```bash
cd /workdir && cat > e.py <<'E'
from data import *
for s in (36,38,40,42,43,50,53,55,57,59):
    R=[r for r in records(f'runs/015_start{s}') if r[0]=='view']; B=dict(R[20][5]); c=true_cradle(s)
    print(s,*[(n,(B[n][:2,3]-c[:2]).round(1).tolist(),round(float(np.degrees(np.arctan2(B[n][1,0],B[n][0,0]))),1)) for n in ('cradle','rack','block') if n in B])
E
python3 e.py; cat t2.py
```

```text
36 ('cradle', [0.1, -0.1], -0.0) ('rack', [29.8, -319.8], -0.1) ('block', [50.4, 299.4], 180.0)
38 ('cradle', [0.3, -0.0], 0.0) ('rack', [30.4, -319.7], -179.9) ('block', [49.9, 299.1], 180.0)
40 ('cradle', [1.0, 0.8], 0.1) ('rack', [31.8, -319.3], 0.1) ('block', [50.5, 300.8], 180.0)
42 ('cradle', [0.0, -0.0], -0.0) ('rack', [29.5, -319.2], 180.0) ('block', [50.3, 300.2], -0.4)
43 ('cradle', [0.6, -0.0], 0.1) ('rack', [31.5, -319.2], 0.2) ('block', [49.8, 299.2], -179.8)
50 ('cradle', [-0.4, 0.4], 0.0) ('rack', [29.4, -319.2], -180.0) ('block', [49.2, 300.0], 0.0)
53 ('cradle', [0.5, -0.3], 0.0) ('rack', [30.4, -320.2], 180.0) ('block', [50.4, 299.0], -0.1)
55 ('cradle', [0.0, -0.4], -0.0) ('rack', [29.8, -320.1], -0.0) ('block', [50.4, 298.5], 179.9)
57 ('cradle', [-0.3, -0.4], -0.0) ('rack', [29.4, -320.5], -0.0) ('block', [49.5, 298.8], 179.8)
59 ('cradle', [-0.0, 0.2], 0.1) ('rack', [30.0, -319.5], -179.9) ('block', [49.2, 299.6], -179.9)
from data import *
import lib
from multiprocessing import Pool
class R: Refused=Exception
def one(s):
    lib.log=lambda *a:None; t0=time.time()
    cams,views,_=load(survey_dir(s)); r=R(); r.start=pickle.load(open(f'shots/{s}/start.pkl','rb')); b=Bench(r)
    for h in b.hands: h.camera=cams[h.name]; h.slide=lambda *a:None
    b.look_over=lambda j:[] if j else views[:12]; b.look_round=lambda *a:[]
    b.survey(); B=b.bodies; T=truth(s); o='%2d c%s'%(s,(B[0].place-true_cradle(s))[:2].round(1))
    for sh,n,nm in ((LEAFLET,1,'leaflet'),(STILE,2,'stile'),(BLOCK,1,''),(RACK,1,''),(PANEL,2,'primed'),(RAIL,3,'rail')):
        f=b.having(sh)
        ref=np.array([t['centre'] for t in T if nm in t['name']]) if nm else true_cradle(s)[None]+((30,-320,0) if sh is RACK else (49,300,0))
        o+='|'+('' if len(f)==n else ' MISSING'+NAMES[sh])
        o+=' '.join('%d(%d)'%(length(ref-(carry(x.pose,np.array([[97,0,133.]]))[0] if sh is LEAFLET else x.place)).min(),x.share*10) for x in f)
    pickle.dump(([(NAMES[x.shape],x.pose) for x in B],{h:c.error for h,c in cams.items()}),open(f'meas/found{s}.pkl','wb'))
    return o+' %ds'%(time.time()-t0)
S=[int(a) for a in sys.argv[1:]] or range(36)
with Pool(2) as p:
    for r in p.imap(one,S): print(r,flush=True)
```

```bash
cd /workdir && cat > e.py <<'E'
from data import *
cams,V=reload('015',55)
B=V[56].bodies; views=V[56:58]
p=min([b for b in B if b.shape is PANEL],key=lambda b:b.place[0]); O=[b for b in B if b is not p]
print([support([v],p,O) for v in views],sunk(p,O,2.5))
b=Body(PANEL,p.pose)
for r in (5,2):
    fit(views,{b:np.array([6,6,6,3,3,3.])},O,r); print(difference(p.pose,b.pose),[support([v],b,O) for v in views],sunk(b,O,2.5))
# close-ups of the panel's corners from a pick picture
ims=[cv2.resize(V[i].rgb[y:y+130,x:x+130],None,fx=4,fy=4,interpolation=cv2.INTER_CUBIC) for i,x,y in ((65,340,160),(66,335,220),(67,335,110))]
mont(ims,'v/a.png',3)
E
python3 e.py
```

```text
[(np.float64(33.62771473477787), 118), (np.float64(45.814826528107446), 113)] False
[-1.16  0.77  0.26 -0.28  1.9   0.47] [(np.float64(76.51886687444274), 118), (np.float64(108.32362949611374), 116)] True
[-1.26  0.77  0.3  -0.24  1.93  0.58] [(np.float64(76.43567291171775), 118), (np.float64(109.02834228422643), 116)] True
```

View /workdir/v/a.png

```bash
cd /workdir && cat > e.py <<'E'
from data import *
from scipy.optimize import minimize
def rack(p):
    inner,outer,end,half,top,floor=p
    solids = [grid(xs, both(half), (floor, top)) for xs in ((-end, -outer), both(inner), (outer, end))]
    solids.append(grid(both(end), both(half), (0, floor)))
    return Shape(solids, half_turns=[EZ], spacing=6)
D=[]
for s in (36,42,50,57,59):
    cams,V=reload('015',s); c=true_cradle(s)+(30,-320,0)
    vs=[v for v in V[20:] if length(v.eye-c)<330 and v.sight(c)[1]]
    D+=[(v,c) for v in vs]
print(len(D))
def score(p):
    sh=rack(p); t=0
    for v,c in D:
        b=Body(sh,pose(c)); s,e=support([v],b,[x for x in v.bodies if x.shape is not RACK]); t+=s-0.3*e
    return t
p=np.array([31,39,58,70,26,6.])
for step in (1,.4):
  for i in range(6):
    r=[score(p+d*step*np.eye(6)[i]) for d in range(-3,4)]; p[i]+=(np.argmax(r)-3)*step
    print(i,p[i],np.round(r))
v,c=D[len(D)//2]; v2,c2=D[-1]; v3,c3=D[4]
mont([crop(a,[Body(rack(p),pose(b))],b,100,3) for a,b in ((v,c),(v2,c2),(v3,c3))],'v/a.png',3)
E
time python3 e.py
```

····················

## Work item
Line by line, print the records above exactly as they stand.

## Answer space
```bash
cd /workdir && cat > e.py <<'E'
from data import *
for s in (36,38,40,42,43,50,53,55,57,59):
    R=[r for r in records(f'runs/015_start{s}') if r[0]=='view']; B=dict(R[20][5]); c=true_cradle(s)
    print(s,*[(n,(B[n][:2,3]-c[:2]).round(1).tolist(),round(float(np.degrees(np.arctan2(B[n][1,0],B[n][0,0]))),1)) for n in ('cradle','rack','block') if n in B])
E
python3 e.py; cat t2.py
```

```text
36 ('cradle', [0.1, -0.1], -0.0) ('rack', [29.8, -319.8], -0.1) ('block', [50.4, 299.4], 180.0)
38 ('cradle', [0.3, -0.0], 0.0) ('rack', [30.4, -319.7], -179.9) ('block', [49.9, 299.1], 180.0)
40 ('cradle', [1.0, 0.8], 0.1) ('rack', [31.8, -319.3], 0.1) ('block', [50.5, 300.8], 180.0)
42 ('cradle', [0.0, -0.0], -0.0) ('rack', [29.5, -319.2], 180.0) ('block', [50.3, 300.2], -0.4)
43 ('cradle', [0.6, -0.0], 0.1) ('rack', [31.5, -319.2], 0.2) ('block', [49.8, 299.2], -179.8)
50 ('cradle', [-0.4, 0.4], 0.0) ('rack', [29.4, -319.2], -180.0) ('block', [49.2, 300.0], 0.0)
53 ('cradle', [0.5, -0.3], 0.0) ('rack', [30.4, -320.2], 180.0) ('block', [50.4, 299.0], -0.1)
55 ('cradle', [0.0, -0.4], -0.0) ('rack', [29.8, -320.1], -0.0) ('block', [50.4, 298.5], 179.9)
57 ('cradle', [-0.3, -0.4], -0.0) ('rack', [29.4, -320.5], -0.0) ('block', [49.5, 298.8], 179.8)
59 ('cradle', [-0.0, 0.2], 0.1) ('rack', [30.0, -319.5], -179.9) ('block', [49.2, 299.6], -179.9)
from data import *
import lib
from multiprocessing import Pool
class R: Refused=Exception
def one(s):
    lib.log=lambda *a:None; t0=time.time()
    cams,views,_=load(survey_dir(s)); r=R(); r.start=pickle.load(open(f'shots/{s}/start.pkl','rb')); b=Bench(r)
    for h in b.hands: h.camera=cams[h.name]; h.slide=lambda *a:None
    b.look_over=lambda j:[] if j else views[:12]; b.look_round=lambda *a:[]
    b.survey(); B=b.bodies; T=truth(s); o='%2d c%s'%(s,(B[0].place-true_cradle(s))[:2].round(1))
    for sh,n,nm in ((LEAFLET,1,'leaflet'),(STILE,2,'stile'),(BLOCK,1,''),(RACK,1,''),(PANEL,2,'primed'),(RAIL,3,'rail')):
        f=b.having(sh)
        ref=np.array([t['centre'] for t in T if nm in t['name']]) if nm else true_cradle(s)[None]+((30,-320,0) if sh is RACK else (49,300,0))
        o+='|'+('' if len(f)==n else ' MISSING'+NAMES[sh])
        o+=' '.join('%d(%d)'%(length(ref-(carry(x.pose,np.array([[97,0,133.]]))[0] if sh is LEAFLET else x.place)).min(),x.share*10) for x in f)
    pickle.dump(([(NAMES[x.shape],x.pose) for x in B],{h:c.error for h,c in cams.items()}),open(f'meas/found{s}.pkl','wb'))
    return o+' %ds'%(time.time()-t0)
S=[int(a) for a in sys.argv[1:]] or range(36)
with Pool(2) as p:
    for r in p.imap(one,S): print(r,flush=True)
```

```bash
cd /workdir && cat > e.py <<'E'
from data import *
cams,V=reload('015',55)
B=V[56].bodies; views=V[56:58]
p=min([b for b in B if b.shape is PANEL],key=lambda b:b.place[0]); O=[b for b in B if b is not p]
print([support([v],p,O) for v in views],sunk(p,O,2.5))
b=Body(PANEL,p.pose)
for r in (5,2):
    fit(views,{b:np.array([6,6,6,3,3,3.])},O,r); print(difference(p.pose,b.pose),[support([v],b,O) for v in views],sunk(b,O,2.5))
# close-ups of the panel's corners from a pick picture
ims=[cv2.resize(V[i].rgb[y:y+130,x:x+130],None,fx=4,fy=4,interpolation=cv2.INTER_CUBIC) for i,x,y in ((65,340,160),(66,335,220),(67,335,110))]
mont(ims,'v/a.png',3)
E
python3 e.py
```

```text
[(np.float64(33.62771473477787), 118), (np.float64(45.814826528107446), 113)] False
[-1.16  0.77  0.26 -0.28  1.9   0.47] [(np.float64(76.51886687444274), 118), (np.float64(108.32362949611374), 116)] True
[-1.26  0.77  0.3  -0.24  1.93  0.58] [(np.float64(76.43567291171775), 118), (np.float64(109.02834228422643), 116)] True
```

View /workdir/v/a.png

```bash
cd /workdir && cat > e.py <<'E'
from data import *
from scipy.optimize import minimize
def rack(p):
    inner,outer,end,half,top,floor=p
    solids = [grid(xs, both(half), (floor, top)) for xs in ((-end, -outer), both(inner), (outer, end))]
    solids.append(grid(both(end), both(half), (0, floor)))
    return Shape(solids, half_turns=[EZ], spacing=6)
D=[]
for s in (36,42,50,57,59):
    cams,V=reload('015',s); c=true_cradle(s)+(30,-320,0)
    vs=[v for v in V[20:] if length(v.eye-c)<330 and v.sight(c)[1]]
    D+=[(v,c) for v in vs]
print(len(D))
def score(p):
    sh=rack(p); t=0
    for v,c in D:
        b=Body(sh,pose(c)); s,e=support([v],b,[x for x in v.bodies if x.shape is not RACK]); t+=s-0.3*e
    return t
p=np.array([31,39,58,70,26,6.])
for step in (1,.4):
  for i in range(6):
    r=[score(p+d*step*np.eye(6)[i]) for d in range(-3,4)]; p[i]+=(np.argmax(r)-3)*step
    print(i,p[i],np.round(r))
v,c=D[len(D)//2]; v2,c2=D[-1]; v3,c3=D[4]
mont([crop(a,[Body(rack(p),pose(b))],b,100,3) for a,b in ((v,c),(v2,c2),(v3,c3))],'v/a.png',3)
E
time python3 e.py
```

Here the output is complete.